Are you addicted to social networks? (courtesy of Salsafrica Blog)
I’ve just watched a TED video featuring a highly impactful talk by psychologist Sherry Turkle on how we’re all becoming increasingly connected while becoming increasingly alone. It really set me thinking. Hard.
Quoting from Sherry:
“We’re lonely, but we’re afraid of intimacy. And so from social networks to sociable robots, we’re designing technologies that will give us the illusion of companionship without the demands of friendship.”
Do spend some time watching the talk below:
By focusing our attention on the screens in front of us, we escape from the realities of our relationships and situations at work, at home and at play. We’re constantly shifting our attention from one screen to another, from talking to a friend face-to-face to WhatsApp-ing another, from listening to a presentation to having our own backconversations on Twitter.
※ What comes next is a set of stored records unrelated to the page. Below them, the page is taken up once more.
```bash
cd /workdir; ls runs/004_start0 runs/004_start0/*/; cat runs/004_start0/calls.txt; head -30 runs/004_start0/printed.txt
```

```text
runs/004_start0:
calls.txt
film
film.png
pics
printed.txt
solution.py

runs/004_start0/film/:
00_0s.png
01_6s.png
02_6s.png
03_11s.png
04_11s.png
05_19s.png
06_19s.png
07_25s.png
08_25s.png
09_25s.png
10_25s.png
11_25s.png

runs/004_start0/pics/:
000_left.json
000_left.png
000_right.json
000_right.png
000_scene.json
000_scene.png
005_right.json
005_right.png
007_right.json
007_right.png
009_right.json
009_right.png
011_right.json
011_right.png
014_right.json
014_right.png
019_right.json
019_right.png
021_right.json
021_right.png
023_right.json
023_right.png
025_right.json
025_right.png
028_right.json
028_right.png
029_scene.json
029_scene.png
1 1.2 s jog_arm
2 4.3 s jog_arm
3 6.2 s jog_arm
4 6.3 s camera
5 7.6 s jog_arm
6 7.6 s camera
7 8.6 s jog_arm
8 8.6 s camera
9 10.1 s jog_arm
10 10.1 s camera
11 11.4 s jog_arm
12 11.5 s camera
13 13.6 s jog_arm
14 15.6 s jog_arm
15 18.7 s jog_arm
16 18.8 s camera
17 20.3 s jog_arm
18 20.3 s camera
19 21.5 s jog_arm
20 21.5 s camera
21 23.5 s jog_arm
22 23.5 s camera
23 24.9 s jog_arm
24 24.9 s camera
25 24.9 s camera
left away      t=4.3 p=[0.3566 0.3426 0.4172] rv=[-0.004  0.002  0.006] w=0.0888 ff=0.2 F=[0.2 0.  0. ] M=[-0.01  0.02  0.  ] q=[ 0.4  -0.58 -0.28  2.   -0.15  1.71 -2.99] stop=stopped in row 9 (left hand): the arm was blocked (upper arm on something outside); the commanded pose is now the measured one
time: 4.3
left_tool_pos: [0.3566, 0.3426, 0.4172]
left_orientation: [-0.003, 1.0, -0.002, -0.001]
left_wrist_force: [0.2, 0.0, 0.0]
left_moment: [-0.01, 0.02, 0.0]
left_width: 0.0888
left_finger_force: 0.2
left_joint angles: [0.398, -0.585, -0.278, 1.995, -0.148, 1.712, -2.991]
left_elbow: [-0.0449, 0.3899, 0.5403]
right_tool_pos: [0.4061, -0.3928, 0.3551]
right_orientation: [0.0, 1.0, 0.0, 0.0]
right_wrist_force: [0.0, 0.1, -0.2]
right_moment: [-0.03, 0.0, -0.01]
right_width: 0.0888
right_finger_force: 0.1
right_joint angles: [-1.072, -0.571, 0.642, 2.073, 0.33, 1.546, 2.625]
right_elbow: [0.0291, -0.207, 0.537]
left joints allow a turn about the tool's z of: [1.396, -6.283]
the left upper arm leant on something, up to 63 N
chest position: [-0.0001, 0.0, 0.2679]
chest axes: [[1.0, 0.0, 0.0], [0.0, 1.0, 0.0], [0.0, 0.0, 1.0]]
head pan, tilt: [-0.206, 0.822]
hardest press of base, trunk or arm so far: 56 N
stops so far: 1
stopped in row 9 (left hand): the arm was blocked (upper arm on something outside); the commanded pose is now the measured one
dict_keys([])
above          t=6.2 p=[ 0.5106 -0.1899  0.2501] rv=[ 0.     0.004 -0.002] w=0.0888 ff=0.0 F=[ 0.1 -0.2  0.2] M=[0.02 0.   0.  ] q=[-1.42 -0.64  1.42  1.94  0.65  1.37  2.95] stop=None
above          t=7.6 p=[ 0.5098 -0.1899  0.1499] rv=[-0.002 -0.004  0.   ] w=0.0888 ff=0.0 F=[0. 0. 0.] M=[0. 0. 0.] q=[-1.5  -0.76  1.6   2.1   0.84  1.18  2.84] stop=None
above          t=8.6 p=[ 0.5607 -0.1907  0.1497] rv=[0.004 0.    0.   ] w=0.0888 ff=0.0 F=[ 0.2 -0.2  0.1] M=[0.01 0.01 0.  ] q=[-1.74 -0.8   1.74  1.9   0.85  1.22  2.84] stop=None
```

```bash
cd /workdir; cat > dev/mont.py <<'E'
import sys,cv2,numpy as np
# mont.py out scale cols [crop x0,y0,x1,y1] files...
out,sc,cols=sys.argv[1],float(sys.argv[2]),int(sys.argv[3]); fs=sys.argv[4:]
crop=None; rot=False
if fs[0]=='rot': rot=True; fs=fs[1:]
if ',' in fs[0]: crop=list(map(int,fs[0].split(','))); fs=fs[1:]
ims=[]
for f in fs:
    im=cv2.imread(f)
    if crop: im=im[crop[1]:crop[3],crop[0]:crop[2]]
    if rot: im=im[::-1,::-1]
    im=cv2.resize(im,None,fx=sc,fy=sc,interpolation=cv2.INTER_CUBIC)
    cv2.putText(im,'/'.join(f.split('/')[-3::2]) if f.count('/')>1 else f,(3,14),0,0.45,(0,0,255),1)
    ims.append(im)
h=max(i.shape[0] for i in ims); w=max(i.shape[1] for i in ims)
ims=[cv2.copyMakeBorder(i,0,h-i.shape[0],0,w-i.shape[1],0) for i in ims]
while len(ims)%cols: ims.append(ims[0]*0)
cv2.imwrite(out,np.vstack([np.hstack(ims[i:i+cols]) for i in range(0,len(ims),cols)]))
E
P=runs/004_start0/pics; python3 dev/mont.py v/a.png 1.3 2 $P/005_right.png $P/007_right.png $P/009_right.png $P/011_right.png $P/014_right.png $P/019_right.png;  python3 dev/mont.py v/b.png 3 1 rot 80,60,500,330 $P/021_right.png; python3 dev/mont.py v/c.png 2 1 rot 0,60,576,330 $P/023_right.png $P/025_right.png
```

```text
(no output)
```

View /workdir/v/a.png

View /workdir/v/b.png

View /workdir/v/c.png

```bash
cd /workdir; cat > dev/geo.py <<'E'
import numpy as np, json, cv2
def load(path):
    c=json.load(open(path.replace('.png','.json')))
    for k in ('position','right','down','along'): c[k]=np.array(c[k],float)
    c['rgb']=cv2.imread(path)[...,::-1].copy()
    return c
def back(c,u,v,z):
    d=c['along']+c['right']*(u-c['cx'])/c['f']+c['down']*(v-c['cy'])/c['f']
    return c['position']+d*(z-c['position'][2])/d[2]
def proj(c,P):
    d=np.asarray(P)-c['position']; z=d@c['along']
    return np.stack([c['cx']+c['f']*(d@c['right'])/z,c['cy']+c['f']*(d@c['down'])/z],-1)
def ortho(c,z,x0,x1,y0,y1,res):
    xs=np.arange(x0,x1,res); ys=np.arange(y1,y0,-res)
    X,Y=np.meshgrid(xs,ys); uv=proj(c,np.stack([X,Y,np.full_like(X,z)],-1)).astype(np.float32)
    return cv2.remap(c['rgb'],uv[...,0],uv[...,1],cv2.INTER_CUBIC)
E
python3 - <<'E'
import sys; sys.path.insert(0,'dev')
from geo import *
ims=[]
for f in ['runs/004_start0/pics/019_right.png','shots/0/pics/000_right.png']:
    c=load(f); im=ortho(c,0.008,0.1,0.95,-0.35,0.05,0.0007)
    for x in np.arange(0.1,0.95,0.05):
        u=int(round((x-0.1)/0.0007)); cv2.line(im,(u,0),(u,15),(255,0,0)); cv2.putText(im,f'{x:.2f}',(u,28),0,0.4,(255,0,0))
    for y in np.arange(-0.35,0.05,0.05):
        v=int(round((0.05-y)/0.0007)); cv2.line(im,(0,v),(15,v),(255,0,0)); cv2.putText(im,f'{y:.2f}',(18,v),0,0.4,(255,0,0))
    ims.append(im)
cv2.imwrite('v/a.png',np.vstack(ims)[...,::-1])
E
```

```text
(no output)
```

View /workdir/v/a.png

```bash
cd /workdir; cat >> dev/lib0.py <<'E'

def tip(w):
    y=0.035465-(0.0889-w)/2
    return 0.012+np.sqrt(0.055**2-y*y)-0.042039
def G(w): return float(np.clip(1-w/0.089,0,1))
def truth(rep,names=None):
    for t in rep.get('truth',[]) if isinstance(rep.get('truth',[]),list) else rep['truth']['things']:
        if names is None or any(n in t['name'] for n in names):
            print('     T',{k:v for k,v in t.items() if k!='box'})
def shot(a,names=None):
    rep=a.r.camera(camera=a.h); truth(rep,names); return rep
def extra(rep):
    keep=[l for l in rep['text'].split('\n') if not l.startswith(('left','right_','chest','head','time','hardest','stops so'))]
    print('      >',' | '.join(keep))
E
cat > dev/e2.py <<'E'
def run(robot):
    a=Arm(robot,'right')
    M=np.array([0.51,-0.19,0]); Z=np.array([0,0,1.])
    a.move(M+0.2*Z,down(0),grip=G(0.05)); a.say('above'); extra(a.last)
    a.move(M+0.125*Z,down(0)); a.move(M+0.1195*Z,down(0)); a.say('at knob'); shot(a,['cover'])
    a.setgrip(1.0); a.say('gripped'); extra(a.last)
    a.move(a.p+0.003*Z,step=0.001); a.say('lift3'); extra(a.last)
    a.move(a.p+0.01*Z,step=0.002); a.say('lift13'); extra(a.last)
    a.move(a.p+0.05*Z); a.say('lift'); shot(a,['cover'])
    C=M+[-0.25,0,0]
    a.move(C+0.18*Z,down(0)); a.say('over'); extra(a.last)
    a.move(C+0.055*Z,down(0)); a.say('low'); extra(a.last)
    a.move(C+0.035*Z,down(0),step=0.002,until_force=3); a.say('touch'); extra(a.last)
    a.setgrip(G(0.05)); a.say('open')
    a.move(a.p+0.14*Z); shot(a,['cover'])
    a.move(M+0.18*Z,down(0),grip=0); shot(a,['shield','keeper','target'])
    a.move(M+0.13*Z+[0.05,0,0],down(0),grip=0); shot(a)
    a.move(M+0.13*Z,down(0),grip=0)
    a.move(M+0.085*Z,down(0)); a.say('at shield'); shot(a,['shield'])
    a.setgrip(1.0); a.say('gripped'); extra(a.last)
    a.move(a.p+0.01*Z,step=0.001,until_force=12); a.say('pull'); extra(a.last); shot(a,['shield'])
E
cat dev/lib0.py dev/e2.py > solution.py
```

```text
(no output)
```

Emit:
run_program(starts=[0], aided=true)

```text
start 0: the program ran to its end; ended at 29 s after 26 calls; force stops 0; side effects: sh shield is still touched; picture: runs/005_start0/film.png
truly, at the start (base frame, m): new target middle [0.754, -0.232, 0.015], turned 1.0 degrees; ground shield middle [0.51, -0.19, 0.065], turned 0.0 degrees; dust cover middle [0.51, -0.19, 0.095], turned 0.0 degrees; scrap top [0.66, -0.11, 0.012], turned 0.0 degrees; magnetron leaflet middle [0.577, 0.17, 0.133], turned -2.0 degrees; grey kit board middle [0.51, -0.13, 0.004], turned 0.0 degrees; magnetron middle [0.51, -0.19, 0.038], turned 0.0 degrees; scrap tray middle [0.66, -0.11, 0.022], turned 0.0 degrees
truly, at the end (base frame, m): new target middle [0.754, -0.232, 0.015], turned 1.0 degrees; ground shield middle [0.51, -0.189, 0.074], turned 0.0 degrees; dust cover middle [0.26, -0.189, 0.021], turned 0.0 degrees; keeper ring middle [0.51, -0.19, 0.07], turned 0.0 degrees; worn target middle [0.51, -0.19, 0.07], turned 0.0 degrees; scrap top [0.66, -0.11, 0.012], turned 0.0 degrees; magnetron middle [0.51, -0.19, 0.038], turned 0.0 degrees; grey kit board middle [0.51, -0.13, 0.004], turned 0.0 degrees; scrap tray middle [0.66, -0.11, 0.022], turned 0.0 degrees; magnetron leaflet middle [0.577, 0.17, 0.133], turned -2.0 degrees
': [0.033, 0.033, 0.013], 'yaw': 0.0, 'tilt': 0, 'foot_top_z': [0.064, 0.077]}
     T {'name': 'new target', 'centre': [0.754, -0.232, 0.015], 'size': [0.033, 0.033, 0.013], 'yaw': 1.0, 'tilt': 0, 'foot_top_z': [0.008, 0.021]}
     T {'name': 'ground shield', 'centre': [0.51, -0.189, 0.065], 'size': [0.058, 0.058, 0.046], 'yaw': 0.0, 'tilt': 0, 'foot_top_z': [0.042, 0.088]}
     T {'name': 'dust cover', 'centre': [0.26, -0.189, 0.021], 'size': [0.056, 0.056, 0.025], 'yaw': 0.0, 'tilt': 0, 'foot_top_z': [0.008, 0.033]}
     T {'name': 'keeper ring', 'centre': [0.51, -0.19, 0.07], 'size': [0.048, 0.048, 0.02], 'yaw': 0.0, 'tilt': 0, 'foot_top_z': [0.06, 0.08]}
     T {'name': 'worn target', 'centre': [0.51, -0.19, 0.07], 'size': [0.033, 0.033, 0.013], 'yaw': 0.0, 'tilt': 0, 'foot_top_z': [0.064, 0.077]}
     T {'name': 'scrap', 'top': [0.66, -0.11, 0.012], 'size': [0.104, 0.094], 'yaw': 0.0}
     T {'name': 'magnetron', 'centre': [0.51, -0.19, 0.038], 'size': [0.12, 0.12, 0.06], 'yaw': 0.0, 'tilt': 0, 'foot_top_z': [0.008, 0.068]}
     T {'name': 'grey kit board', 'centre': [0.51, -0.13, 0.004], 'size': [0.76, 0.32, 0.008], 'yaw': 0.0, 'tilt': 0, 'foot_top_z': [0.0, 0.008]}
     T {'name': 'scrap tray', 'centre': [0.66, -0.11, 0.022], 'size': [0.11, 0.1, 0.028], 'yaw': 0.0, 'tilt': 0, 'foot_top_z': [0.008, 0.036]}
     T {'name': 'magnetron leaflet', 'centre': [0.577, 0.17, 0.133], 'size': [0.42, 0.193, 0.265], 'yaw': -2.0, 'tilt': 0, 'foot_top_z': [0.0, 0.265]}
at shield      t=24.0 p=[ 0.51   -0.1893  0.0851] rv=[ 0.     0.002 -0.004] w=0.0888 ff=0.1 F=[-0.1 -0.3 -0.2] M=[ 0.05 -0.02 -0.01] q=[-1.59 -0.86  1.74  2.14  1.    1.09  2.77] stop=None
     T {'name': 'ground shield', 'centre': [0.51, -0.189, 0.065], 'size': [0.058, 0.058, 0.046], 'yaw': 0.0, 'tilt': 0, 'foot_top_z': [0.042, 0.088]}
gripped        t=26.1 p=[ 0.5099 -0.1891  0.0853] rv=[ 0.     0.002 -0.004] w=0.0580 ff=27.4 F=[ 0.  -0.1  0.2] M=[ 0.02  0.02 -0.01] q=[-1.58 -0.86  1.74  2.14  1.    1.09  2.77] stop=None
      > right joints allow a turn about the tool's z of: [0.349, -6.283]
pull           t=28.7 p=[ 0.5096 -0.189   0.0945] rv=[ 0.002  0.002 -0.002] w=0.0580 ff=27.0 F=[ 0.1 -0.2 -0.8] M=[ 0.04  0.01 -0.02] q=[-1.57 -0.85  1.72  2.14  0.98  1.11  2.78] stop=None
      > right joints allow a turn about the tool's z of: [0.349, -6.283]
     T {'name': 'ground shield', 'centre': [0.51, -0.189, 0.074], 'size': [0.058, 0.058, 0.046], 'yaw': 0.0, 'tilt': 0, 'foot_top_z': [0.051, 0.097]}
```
Our focus and concentration has been totally obliterated into bite-sized atoms. With hundreds or thousands of friends/followers/likers (and lurkers) to cultivate, all we can afford is a sentence here or a snide remark there.
When I look around me on public buses, trains and shopping centres, everybody is staring hard into a smartphone. I myself am guilty of this, although lately I immerse myself more in books than in ceaseless and unending updates on social networks.
As Sherry has rightfully pointed out, the new adage is “I share, therefore I am”. By texting, sharing photos, commenting and posting videos of ourselves on Facebook, Twitter, Youtube, Google+ and myriad other platforms, we feel more complete, connected and “alive” as a being.
Like a friend who will never say “no” to you or tell you what you don’t want to hear, our mobile devices sometimes become more important than the real flesh and blood person standing in front of you. How often have we spent time with our family members or friends, staring at the big or small screens in front of us, with nary a word passing between us?
Its a paradox that the more connected we are, the most isolated we end up becoming. What’s especially ironical is that we are so addicted to these devices that we’re afraid of being with ourselves. Literally and metaphorically.
The most crushing phenomenon of our 24/7, always online and always on lifestyles is its effect on the younger generation. Teens these days have lost the ability to conduct a decent conversation. They become fidgety, nervous, and agitated when pulled away from these screens.
Honestly speaking, so do many of us “non-teens”!
Perhaps now is the time for us to regain our physical, emotional and mental selves away from the digitised bits. Let us put away those devices when the time comes for us to talk to one another, play, laugh and sleep. Let us give the people around us – our family, our friends, our associates, our colleagues – our attention and focus wherever we can, even when they ramble. Let us learn to listen and to engage each other again.